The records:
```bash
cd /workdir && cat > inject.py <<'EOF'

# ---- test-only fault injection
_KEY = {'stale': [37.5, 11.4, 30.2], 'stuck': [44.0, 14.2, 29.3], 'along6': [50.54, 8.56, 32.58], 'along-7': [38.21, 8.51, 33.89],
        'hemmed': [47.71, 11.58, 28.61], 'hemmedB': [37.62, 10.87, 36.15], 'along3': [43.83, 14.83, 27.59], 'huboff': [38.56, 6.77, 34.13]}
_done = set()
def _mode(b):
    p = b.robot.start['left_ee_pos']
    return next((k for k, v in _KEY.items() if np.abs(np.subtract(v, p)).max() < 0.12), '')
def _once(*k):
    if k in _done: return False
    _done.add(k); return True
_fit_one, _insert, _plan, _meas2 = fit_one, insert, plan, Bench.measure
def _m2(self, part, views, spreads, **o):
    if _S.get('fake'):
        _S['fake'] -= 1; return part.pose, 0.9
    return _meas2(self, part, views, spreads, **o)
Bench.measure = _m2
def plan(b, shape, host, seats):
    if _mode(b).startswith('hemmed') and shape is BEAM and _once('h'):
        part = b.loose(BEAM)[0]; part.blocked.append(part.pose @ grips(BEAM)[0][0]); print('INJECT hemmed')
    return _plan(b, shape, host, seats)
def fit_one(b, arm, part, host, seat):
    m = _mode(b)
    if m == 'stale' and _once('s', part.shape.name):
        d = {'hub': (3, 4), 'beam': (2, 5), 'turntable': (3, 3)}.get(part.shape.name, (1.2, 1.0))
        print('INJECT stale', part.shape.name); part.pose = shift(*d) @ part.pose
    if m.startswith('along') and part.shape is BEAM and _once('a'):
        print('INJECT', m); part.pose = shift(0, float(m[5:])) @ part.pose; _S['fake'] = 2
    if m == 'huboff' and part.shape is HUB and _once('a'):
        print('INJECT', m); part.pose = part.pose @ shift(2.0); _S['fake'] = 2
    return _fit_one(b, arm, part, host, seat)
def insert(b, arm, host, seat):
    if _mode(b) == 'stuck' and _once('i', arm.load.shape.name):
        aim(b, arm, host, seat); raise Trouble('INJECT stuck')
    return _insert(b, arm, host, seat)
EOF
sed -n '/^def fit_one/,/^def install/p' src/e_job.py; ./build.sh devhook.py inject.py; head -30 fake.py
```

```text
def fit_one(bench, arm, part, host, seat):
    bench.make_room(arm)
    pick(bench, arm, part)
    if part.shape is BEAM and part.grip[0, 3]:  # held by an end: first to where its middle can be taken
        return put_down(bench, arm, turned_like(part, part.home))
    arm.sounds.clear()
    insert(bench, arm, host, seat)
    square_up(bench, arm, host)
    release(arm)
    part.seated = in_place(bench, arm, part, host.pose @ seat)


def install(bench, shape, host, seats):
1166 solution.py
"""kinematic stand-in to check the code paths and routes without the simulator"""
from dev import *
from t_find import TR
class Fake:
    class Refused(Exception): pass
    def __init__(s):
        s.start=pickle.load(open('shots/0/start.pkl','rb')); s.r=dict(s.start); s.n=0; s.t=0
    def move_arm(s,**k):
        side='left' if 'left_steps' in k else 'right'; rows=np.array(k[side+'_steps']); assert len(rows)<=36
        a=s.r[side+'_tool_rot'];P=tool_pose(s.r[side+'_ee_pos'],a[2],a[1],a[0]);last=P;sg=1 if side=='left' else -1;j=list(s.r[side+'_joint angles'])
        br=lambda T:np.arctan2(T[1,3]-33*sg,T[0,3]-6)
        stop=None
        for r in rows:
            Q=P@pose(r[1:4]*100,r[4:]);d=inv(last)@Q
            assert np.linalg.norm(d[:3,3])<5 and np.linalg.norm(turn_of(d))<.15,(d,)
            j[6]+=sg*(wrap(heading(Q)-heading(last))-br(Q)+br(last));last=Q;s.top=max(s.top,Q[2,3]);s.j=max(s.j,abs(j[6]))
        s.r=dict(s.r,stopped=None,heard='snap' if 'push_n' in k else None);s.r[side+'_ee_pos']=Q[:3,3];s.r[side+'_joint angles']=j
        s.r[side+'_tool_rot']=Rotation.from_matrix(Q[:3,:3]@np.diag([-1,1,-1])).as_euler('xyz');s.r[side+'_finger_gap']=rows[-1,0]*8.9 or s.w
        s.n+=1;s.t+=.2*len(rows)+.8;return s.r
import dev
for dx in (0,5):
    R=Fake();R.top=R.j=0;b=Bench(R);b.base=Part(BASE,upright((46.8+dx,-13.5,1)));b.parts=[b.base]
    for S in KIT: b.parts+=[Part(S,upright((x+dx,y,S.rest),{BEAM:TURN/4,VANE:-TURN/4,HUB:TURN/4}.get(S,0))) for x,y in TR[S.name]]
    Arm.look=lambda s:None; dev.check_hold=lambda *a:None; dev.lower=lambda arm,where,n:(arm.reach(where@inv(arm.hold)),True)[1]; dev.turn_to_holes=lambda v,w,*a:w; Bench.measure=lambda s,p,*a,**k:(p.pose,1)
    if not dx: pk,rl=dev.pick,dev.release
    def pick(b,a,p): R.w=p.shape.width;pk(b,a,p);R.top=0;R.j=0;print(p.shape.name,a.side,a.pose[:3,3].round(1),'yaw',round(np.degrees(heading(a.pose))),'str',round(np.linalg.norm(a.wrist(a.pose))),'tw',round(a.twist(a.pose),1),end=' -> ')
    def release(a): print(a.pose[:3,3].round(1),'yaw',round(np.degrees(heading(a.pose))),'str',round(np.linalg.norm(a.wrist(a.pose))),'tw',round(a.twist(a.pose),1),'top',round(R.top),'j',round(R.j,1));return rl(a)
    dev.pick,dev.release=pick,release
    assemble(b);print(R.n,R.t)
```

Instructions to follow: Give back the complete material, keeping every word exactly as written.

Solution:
```bash
cd /workdir && cat > inject.py <<'EOF'

# ---- test-only fault injection
_KEY = {'stale': [37.5, 11.4, 30.2], 'stuck': [44.0, 14.2, 29.3], 'along6': [50.54, 8.56, 32.58], 'along-7': [38.21, 8.51, 33.89],
        'hemmed': [47.71, 11.58, 28.61], 'hemmedB': [37.62, 10.87, 36.15], 'along3': [43.83, 14.83, 27.59], 'huboff': [38.56, 6.77, 34.13]}
_done = set()
def _mode(b):
    p = b.robot.start['left_ee_pos']
    return next((k for k, v in _KEY.items() if np.abs(np.subtract(v, p)).max() < 0.12), '')
def _once(*k):
    if k in _done: return False
    _done.add(k); return True
_fit_one, _insert, _plan, _meas2 = fit_one, insert, plan, Bench.measure
def _m2(self, part, views, spreads, **o):
    if _S.get('fake'):
        _S['fake'] -= 1; return part.pose, 0.9
    return _meas2(self, part, views, spreads, **o)
Bench.measure = _m2
def plan(b, shape, host, seats):
    if _mode(b).startswith('hemmed') and shape is BEAM and _once('h'):
        part = b.loose(BEAM)[0]; part.blocked.append(part.pose @ grips(BEAM)[0][0]); print('INJECT hemmed')
    return _plan(b, shape, host, seats)
def fit_one(b, arm, part, host, seat):
    m = _mode(b)
    if m == 'stale' and _once('s', part.shape.name):
        d = {'hub': (3, 4), 'beam': (2, 5), 'turntable': (3, 3)}.get(part.shape.name, (1.2, 1.0))
        print('INJECT stale', part.shape.name); part.pose = shift(*d) @ part.pose
    if m.startswith('along') and part.shape is BEAM and _once('a'):
        print('INJECT', m); part.pose = shift(0, float(m[5:])) @ part.pose; _S['fake'] = 2
    if m == 'huboff' and part.shape is HUB and _once('a'):
        print('INJECT', m); part.pose = part.pose @ shift(2.0); _S['fake'] = 2
    return _fit_one(b, arm, part, host, seat)
def insert(b, arm, host, seat):
    if _mode(b) == 'stuck' and _once('i', arm.load.shape.name):
        aim(b, arm, host, seat); raise Trouble('INJECT stuck')
    return _insert(b, arm, host, seat)
EOF
sed -n '/^def fit_one/,/^def install/p' src/e_job.py; ./build.sh devhook.py inject.py; head -30 fake.py
```

```text
def fit_one(bench, arm, part, host, seat):
    bench.make_room(arm)
    pick(bench, arm, part)
    if part.shape is BEAM and part.grip[0, 3]:  # held by an end: first to where its middle can be taken
        return put_down(bench, arm, turned_like(part, part.home))
    arm.sounds.clear()
    insert(bench, arm, host, seat)
    square_up(bench, arm, host)
    release(arm)
    part.seated = in_place(bench, arm, part, host.pose @ seat)


def install(bench, shape, host, seats):
1166 solution.py
"""kinematic stand-in to check the code paths and routes without the simulator"""
from dev import *
from t_find import TR
class Fake:
    class Refused(Exception): pass
    def __init__(s):
        s.start=pickle.load(open('shots/0/start.pkl','rb')); s.r=dict(s.start); s.n=0; s.t=0
    def move_arm(s,**k):
        side='left' if 'left_steps' in k else 'right'; rows=np.array(k[side+'_steps']); assert len(rows)<=36
        a=s.r[side+'_tool_rot'];P=tool_pose(s.r[side+'_ee_pos'],a[2],a[1],a[0]);last=P;sg=1 if side=='left' else -1;j=list(s.r[side+'_joint angles'])
        br=lambda T:np.arctan2(T[1,3]-33*sg,T[0,3]-6)
        stop=None
        for r in rows:
            Q=P@pose(r[1:4]*100,r[4:]);d=inv(last)@Q
            assert np.linalg.norm(d[:3,3])<5 and np.linalg.norm(turn_of(d))<.15,(d,)
            j[6]+=sg*(wrap(heading(Q)-heading(last))-br(Q)+br(last));last=Q;s.top=max(s.top,Q[2,3]);s.j=max(s.j,abs(j[6]))
        s.r=dict(s.r,stopped=None,heard='snap' if 'push_n' in k else None);s.r[side+'_ee_pos']=Q[:3,3];s.r[side+'_joint angles']=j
        s.r[side+'_tool_rot']=Rotation.from_matrix(Q[:3,:3]@np.diag([-1,1,-1])).as_euler('xyz');s.r[side+'_finger_gap']=rows[-1,0]*8.9 or s.w
        s.n+=1;s.t+=.2*len(rows)+.8;return s.r
import dev
for dx in (0,5):
    R=Fake();R.top=R.j=0;b=Bench(R);b.base=Part(BASE,upright((46.8+dx,-13.5,1)));b.parts=[b.base]
    for S in KIT: b.parts+=[Part(S,upright((x+dx,y,S.rest),{BEAM:TURN/4,VANE:-TURN/4,HUB:TURN/4}.get(S,0))) for x,y in TR[S.name]]
    Arm.look=lambda s:None; dev.check_hold=lambda *a:None; dev.lower=lambda arm,where,n:(arm.reach(where@inv(arm.hold)),True)[1]; dev.turn_to_holes=lambda v,w,*a:w; Bench.measure=lambda s,p,*a,**k:(p.pose,1)
    if not dx: pk,rl=dev.pick,dev.release
    def pick(b,a,p): R.w=p.shape.width;pk(b,a,p);R.top=0;R.j=0;print(p.shape.name,a.side,a.pose[:3,3].round(1),'yaw',round(np.degrees(heading(a.pose))),'str',round(np.linalg.norm(a.wrist(a.pose))),'tw',round(a.twist(a.pose),1),end=' -> ')
    def release(a): print(a.pose[:3,3].round(1),'yaw',round(np.degrees(heading(a.pose))),'str',round(np.linalg.norm(a.wrist(a.pose))),'tw',round(a.twist(a.pose),1),'top',round(R.top),'j',round(R.j,1));return rl(a)
    dev.pick,dev.release=pick,release
    assemble(b);print(R.n,R.t)
```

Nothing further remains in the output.